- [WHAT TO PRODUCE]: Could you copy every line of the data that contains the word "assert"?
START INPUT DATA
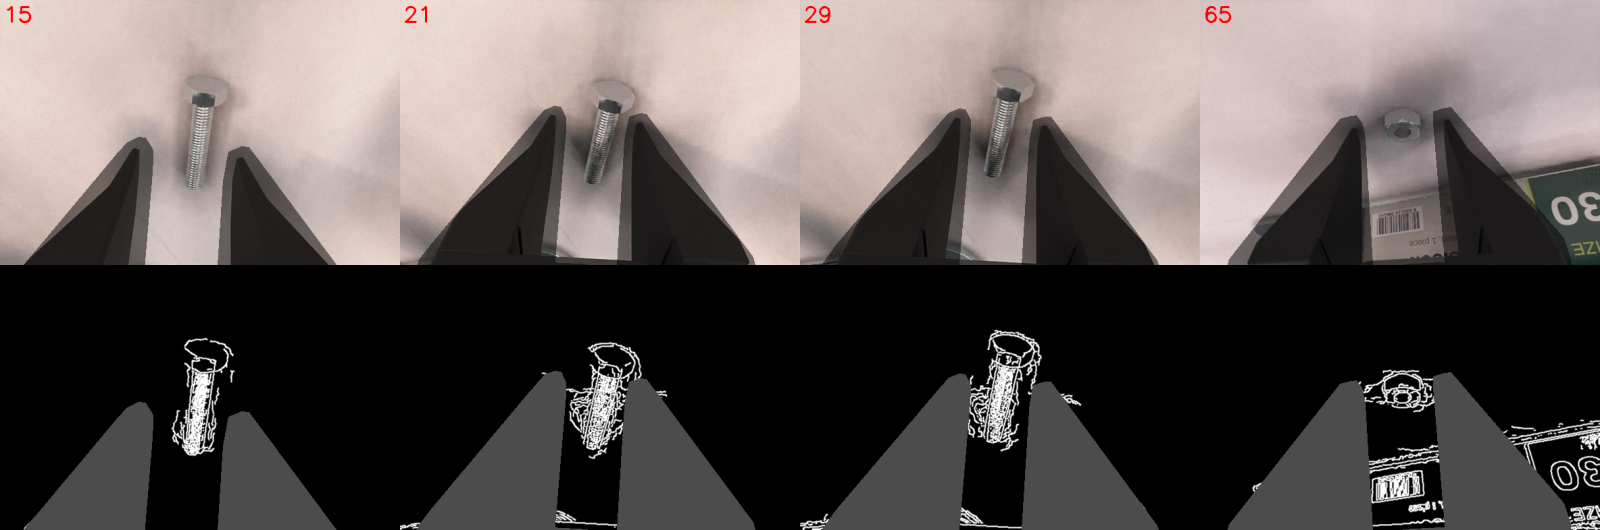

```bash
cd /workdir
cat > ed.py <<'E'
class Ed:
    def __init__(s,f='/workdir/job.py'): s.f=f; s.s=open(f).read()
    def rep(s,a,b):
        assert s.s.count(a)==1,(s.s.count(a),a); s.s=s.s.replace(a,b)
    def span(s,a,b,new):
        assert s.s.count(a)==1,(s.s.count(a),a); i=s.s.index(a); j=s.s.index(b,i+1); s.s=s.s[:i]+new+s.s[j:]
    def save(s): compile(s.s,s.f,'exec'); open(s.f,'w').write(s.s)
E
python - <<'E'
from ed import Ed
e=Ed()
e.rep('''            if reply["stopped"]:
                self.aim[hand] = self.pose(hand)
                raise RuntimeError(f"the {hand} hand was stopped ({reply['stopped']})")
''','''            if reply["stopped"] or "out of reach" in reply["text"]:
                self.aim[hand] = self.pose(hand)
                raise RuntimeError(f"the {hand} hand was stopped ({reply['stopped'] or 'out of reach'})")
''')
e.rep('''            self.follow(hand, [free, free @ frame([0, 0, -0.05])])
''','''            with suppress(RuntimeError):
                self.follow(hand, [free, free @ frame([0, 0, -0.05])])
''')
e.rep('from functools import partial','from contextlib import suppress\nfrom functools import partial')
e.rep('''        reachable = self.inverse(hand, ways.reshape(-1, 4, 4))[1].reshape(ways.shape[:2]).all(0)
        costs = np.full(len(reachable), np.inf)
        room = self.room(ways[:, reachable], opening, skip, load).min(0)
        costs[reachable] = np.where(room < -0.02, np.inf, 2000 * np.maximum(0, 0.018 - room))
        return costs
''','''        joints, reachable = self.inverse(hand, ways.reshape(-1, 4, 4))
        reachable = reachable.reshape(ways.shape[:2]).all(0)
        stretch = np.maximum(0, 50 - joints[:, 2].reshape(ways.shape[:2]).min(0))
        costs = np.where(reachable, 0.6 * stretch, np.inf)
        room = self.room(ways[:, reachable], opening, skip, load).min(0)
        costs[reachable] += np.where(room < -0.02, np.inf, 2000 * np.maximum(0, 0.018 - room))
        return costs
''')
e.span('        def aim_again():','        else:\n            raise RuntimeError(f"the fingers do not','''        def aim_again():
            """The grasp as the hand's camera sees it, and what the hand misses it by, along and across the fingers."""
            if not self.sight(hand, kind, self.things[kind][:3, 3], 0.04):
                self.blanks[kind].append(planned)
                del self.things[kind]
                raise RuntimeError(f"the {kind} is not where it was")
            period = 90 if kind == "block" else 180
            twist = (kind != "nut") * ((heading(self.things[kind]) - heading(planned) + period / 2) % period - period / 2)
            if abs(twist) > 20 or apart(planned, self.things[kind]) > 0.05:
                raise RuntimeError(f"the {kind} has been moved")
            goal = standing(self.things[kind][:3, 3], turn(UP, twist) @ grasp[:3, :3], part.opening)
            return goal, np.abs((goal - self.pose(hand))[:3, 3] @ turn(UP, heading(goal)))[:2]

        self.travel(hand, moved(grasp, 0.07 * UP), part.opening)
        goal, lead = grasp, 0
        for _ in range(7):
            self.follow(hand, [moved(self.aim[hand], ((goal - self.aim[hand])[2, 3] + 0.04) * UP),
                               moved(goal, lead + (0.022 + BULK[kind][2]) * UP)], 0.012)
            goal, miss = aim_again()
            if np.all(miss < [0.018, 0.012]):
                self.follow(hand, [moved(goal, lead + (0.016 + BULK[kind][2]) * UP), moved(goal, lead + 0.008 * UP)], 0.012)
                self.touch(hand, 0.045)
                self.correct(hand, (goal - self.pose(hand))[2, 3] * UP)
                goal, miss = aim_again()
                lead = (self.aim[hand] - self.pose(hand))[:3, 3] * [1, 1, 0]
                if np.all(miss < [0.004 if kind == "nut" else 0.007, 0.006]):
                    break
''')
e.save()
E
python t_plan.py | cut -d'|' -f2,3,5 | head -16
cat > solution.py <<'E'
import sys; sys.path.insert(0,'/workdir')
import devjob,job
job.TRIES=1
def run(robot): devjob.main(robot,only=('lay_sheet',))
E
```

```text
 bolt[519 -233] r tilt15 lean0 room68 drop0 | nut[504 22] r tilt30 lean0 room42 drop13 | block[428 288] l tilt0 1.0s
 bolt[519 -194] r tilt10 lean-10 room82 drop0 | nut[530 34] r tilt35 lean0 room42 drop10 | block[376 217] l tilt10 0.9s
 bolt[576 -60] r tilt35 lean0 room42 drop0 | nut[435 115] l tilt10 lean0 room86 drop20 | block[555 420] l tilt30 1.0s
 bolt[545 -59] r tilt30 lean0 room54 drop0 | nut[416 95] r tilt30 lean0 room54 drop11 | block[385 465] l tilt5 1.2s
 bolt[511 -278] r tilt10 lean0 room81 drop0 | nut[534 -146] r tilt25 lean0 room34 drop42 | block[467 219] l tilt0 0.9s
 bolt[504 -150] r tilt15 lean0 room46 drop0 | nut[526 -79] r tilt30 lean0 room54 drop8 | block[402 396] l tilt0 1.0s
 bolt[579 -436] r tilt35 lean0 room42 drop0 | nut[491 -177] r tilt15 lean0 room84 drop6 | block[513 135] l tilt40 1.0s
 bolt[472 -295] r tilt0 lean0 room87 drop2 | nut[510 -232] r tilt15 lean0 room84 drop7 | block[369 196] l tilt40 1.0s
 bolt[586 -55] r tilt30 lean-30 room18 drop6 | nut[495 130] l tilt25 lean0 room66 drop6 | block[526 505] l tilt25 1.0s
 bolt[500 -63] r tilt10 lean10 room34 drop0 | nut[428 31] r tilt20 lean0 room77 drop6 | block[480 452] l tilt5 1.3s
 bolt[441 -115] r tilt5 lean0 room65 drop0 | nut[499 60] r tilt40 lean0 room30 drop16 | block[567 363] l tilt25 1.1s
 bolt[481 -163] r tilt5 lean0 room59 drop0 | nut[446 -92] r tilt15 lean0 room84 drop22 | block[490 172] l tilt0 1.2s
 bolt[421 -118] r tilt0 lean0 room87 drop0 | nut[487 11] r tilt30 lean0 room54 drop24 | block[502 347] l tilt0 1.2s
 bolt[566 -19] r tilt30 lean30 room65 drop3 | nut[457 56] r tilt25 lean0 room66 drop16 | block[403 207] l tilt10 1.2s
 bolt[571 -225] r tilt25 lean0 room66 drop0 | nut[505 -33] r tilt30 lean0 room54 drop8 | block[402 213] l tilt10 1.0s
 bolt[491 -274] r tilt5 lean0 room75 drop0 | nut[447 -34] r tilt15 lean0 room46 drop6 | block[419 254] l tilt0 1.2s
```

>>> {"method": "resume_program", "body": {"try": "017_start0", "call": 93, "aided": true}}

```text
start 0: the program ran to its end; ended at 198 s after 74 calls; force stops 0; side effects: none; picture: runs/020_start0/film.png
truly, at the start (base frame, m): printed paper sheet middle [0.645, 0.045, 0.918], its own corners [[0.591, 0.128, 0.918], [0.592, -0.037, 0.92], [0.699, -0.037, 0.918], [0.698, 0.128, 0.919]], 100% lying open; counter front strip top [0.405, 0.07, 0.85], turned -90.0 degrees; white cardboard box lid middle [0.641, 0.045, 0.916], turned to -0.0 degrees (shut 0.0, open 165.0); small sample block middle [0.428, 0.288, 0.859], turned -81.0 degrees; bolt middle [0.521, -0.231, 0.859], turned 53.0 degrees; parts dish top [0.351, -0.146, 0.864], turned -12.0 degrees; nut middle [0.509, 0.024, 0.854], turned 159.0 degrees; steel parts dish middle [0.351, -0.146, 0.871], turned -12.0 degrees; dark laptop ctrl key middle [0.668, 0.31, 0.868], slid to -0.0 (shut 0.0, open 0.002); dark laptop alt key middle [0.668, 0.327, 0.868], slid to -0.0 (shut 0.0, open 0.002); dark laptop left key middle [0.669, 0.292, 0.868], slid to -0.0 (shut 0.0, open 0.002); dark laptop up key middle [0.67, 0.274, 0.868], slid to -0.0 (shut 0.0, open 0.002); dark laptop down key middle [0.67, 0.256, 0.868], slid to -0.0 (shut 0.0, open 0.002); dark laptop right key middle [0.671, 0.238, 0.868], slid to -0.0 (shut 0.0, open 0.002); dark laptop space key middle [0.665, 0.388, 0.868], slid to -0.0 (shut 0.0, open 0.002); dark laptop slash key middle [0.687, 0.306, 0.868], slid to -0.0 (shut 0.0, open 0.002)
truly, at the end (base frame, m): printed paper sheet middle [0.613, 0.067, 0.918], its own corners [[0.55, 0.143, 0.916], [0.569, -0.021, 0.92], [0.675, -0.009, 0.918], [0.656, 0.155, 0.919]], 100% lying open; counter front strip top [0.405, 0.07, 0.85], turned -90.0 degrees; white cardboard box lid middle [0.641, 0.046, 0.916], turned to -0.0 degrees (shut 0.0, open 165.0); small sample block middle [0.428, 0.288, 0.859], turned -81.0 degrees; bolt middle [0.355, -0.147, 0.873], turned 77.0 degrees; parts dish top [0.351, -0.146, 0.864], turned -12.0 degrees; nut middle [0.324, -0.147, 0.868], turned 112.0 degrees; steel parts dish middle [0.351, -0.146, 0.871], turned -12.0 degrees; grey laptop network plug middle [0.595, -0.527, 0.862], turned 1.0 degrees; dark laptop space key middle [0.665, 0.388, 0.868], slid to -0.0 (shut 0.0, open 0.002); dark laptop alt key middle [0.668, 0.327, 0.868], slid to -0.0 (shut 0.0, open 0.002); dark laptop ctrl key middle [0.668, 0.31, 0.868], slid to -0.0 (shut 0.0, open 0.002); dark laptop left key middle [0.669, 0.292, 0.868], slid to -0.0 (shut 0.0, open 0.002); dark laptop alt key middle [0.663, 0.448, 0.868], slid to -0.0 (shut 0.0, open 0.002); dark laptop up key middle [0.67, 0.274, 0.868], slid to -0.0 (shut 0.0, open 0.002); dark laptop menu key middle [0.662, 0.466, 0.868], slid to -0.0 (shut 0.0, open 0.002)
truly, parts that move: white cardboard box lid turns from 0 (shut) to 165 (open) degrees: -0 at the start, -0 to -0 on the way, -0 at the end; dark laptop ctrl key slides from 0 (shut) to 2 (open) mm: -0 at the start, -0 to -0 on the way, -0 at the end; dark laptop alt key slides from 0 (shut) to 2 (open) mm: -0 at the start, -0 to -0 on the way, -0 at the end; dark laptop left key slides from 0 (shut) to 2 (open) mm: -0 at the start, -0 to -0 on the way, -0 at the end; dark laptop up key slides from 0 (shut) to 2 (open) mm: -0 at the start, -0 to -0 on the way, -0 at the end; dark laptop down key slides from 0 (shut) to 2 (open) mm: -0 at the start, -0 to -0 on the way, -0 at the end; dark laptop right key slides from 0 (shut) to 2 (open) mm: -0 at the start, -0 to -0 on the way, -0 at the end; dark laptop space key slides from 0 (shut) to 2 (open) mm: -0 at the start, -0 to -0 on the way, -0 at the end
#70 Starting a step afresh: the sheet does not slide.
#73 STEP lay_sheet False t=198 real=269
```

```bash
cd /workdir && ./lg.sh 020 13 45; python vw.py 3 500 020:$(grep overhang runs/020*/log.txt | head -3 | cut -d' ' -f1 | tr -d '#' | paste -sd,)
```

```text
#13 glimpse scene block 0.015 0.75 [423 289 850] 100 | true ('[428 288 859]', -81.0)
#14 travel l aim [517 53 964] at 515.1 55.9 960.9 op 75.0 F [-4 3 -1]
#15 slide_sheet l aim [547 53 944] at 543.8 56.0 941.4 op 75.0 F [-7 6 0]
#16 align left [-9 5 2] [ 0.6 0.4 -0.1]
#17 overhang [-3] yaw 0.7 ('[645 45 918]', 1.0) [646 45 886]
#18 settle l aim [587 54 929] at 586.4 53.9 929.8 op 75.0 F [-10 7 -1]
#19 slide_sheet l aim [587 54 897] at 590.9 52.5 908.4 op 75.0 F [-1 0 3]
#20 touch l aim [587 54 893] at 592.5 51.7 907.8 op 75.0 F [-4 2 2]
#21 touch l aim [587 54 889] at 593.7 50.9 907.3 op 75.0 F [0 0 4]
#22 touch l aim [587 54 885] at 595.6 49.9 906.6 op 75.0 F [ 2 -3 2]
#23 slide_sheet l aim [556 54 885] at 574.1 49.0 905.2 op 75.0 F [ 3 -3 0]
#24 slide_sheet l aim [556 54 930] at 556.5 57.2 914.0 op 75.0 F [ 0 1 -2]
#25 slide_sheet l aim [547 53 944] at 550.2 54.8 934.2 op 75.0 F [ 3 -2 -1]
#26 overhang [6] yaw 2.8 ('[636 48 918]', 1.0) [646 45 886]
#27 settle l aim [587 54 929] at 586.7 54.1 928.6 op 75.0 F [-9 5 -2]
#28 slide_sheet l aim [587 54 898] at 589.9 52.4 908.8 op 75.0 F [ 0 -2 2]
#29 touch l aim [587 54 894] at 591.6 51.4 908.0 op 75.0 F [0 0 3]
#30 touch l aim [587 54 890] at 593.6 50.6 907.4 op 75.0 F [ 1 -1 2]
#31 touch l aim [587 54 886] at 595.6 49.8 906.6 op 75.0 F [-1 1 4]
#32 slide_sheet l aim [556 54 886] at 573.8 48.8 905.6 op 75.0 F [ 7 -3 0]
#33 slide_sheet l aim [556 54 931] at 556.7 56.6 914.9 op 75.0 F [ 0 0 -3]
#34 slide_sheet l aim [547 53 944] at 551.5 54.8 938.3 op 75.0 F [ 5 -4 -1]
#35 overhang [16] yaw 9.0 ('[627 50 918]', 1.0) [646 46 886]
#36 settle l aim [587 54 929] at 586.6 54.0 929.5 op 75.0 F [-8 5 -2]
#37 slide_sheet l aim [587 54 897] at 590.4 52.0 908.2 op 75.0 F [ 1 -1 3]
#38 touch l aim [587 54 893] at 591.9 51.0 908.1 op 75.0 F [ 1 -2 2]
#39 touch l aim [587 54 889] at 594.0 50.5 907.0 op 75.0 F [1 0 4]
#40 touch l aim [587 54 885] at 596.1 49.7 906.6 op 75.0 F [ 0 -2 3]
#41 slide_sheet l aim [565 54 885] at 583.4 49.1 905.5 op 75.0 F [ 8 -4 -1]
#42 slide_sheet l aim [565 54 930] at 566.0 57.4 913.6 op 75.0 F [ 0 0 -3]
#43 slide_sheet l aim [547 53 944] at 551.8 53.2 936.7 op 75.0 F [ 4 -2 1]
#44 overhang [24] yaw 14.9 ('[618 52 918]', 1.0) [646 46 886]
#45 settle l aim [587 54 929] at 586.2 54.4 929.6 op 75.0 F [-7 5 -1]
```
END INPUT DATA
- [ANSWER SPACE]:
        assert s.s.count(a)==1,(s.s.count(a),a); s.s=s.s.replace(a,b)
        assert s.s.count(a)==1,(s.s.count(a),a); i=s.s.index(a); j=s.s.index(b,i+1); s.s=s.s[:i]+new+s.s[j:]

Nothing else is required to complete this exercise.